File spoon-archives/marxism-international.archive/marxism-international_1997/marxism-international.9707, message 74


Date: Fri, 4 Jul 1997 02:44:20 -0400 (EDT)
From: Andrew Wayne Austin <aaustin-AT-utkux.utcc.utk.edu>
Subject: Re: To Malecki and Sparrow (Was Re: M-I: "Bourgeois Freedoms")


Jim,

I thank you for your post. I have a question for you (and anybody else). 
Let me give you a concrete example. In the United States, several years
ago, a white supremacist wrote a book called the *Turner Diaries*. The
book advocated violence against minorities and against the government
believed to have been taken over by outside forces. The book describes the
bombing of a US federal building.

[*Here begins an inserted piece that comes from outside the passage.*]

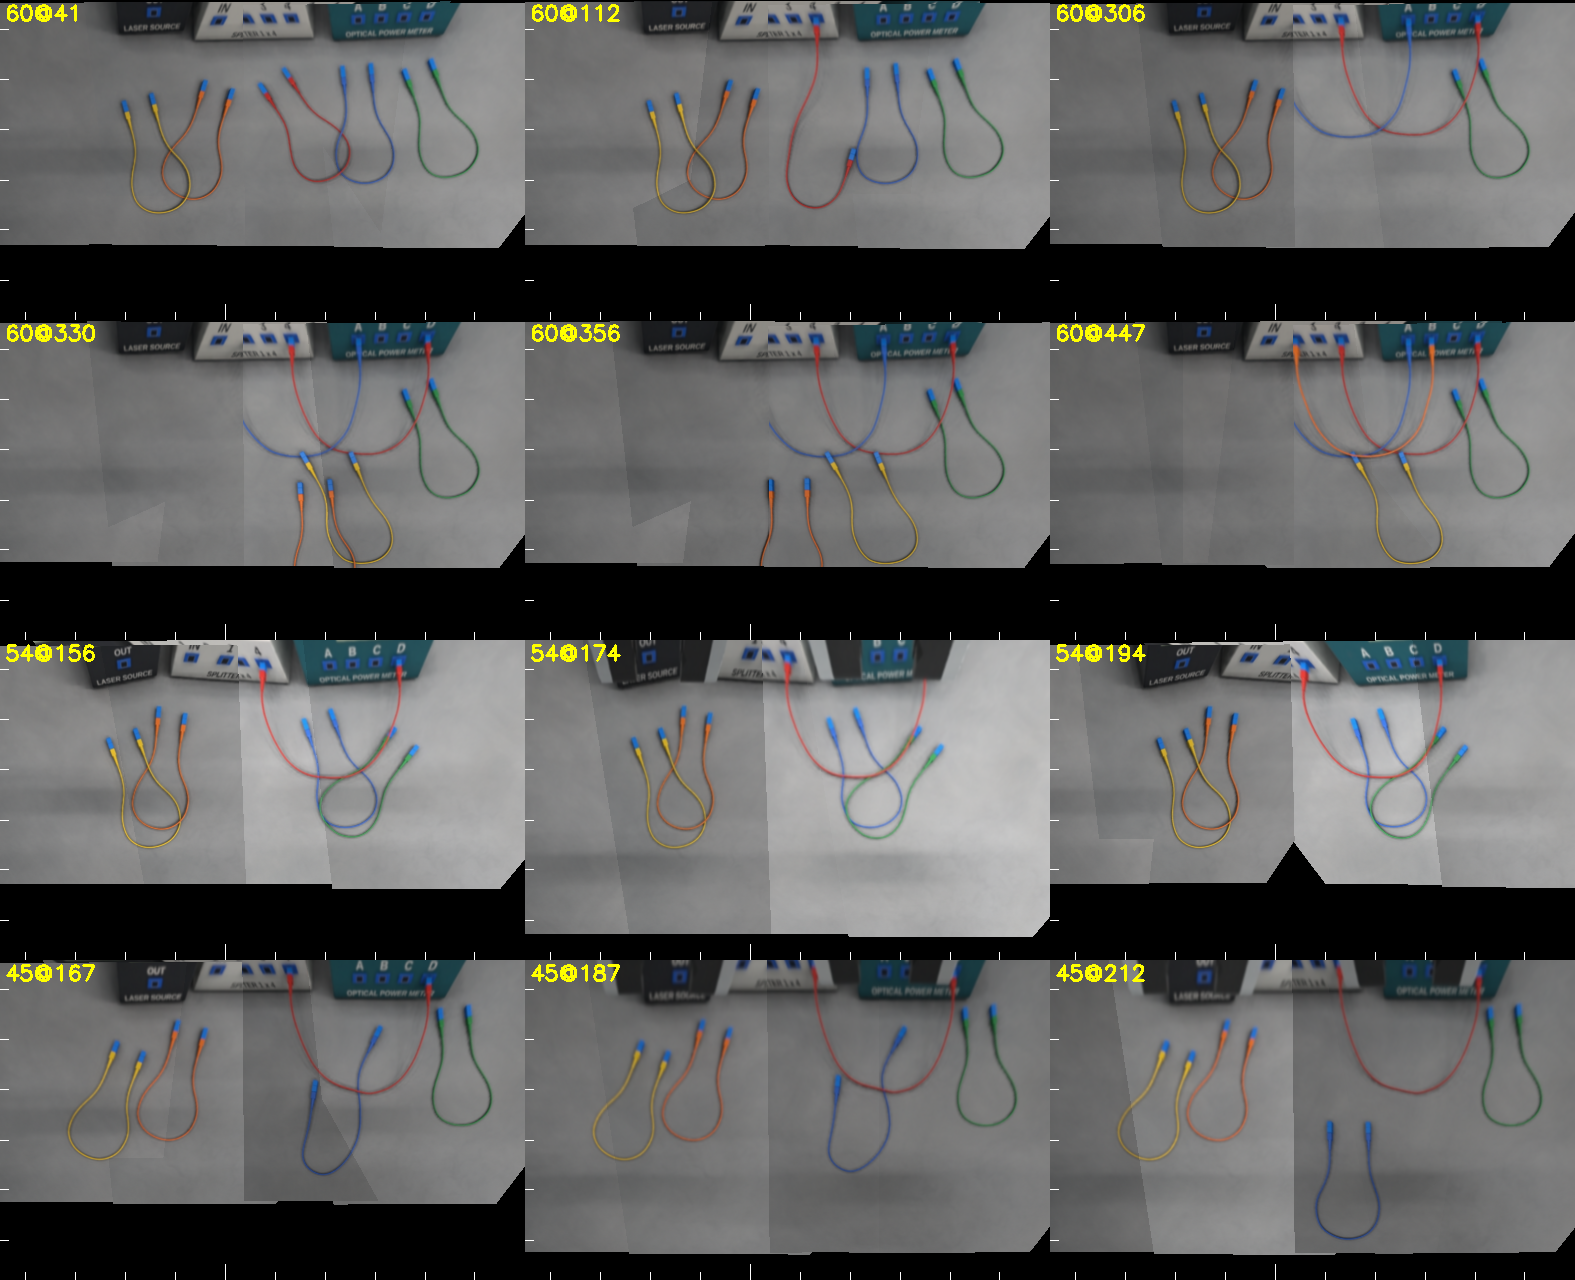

The Oklahoma City bombing was strikingly
similar to that depicted in the book. Not to mention that all sorts of
white supremacists organizations sprang up around the book, or adopted it
as a sort of blueprint for action. My question is this: should that book
have been banned? Should the author be prosecuted for having planted the
idea in Timothy McVeigh's head to bomb the federal building in Oklahoma? 
Based on your assertion that fascists can't meet and speak except with
violence in mind (which is a categorical imperative the equivalent of
which would be saying that revolutionary Marxists can't meet without
violence in mind, which I see as fallacious), what would you do about such
books and fascist organizations who read this book?